About Shaqayeq Arabi
Shaqayeq Arabi is a painter, sculptor and installation artist living between Tehran, Dubai and New York City. Starting to paint and practice calligraphy in the early 1990s, she received a Master in graphic design from Al-Zahra University Tehran in 1996, a BAF from University of Valencinnes, France in 2001 and a MAF from Sorbonne University, Paris the following year.
For her, art is a form of spontaneous personal expression, as well as an exploration of her past and present memory. She finds her point of departure in image, sound and smell, as well as the sensitivity of the surrounding environment. In sketching, composing and connecting accumulated fragments together, Arabi traces her reminiscences, creating a tangible and touchable reality out of the emotions and sensations. Arabi has had exhibitions in Middle East and Europe, including Roots (Total Arts, Dubai, 2014) and Study of an Upturned Ziggurat (Department of Signs and Symbols, New York, 2015).
About Fereydoun Ave
Born in Tehran, Iran, in 1945, Fereydoun Ave is one of the major players in the Iranian art scene in Tehran. With a career grounded in the theatre and film world, he gained a BA in Theatre Arts from Arizona State University in 1969 and studied film at New York University in 1969-70. Prior to the Iranian Revolution, he worked as a stage and graphic designer at the Iran American Society in Tehran, was Resident designer for the National Theatre, Tehran, and was advisor to National Iranian Television and the Shiraz Arts Festival. Between 1974 and 1979 he was acting artistic director of the Zand Gallery in Tehran. Besides being an avid collector and artist, in the 1980s after the revolution, he created his own alternate space, 13 Vanak Street, which launched many Iranian artists. A life spent between Europe, America, and Iran has informed the formal and theoretical basis for his art.

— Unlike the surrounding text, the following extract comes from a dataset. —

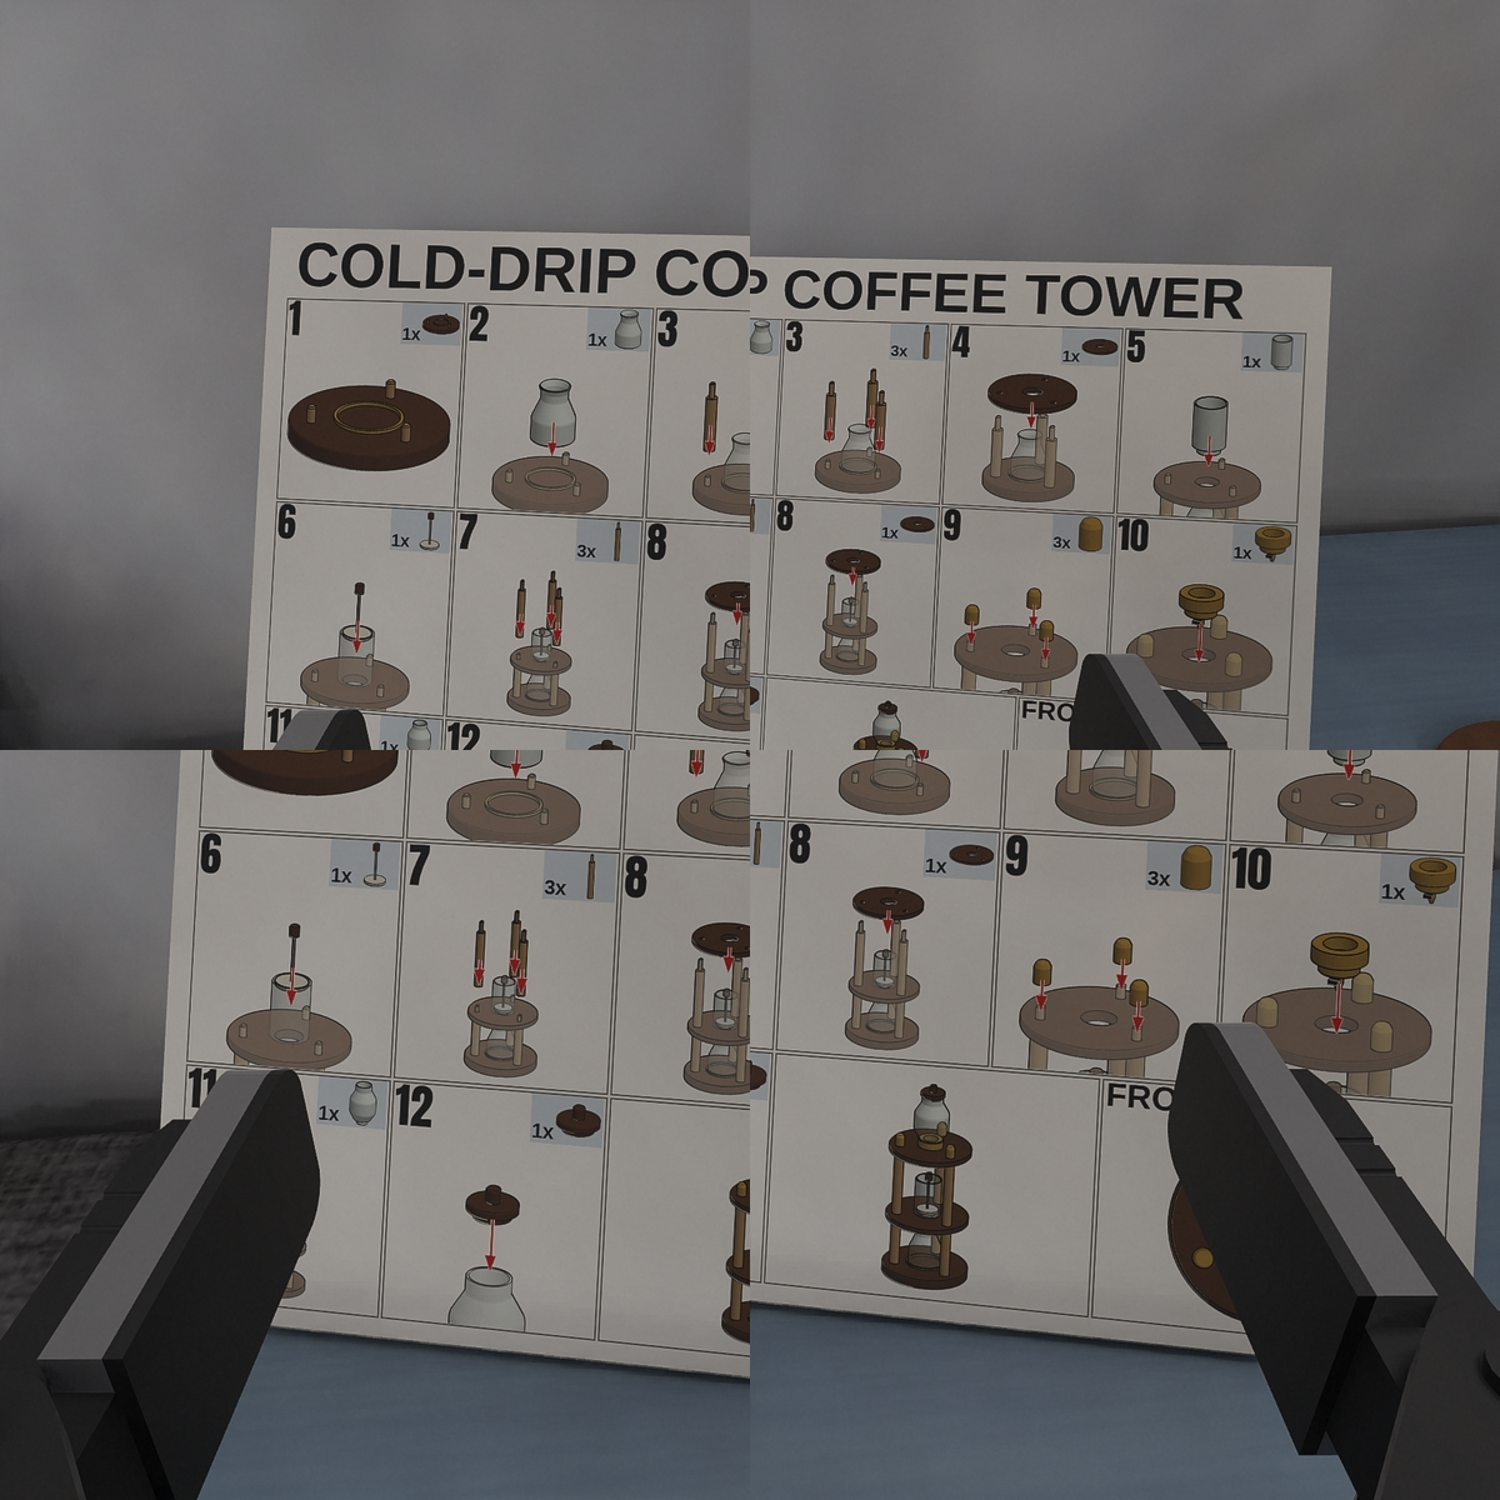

He has participated in numerous international group exhibitions including Routes at Waterhouse & Dodd in London; Creek Art Fair in Dubai as well as Art Dubai; Salon d’Automne de Paris and the Iran Heritage Show in London. Ave has had solo shows at the Silk Road Gallery and the 13 Vanak Street gallery in Tehran and the Herve Van Der Straten Gallery in Paris among others. His works are in many prestigious collections such as La Caisse des Deptos et Consignations and the Centre Georges Pompidou Collection in Paris, the Rose Issa Collection in London and the Contemporary Art Museum in Tehran. Most recently in February 2014 one of his mixed-media collage pieces using the iconic and historical Iranian hero figure Rostam was purchased by the Metropolitan Museum of Art in New York.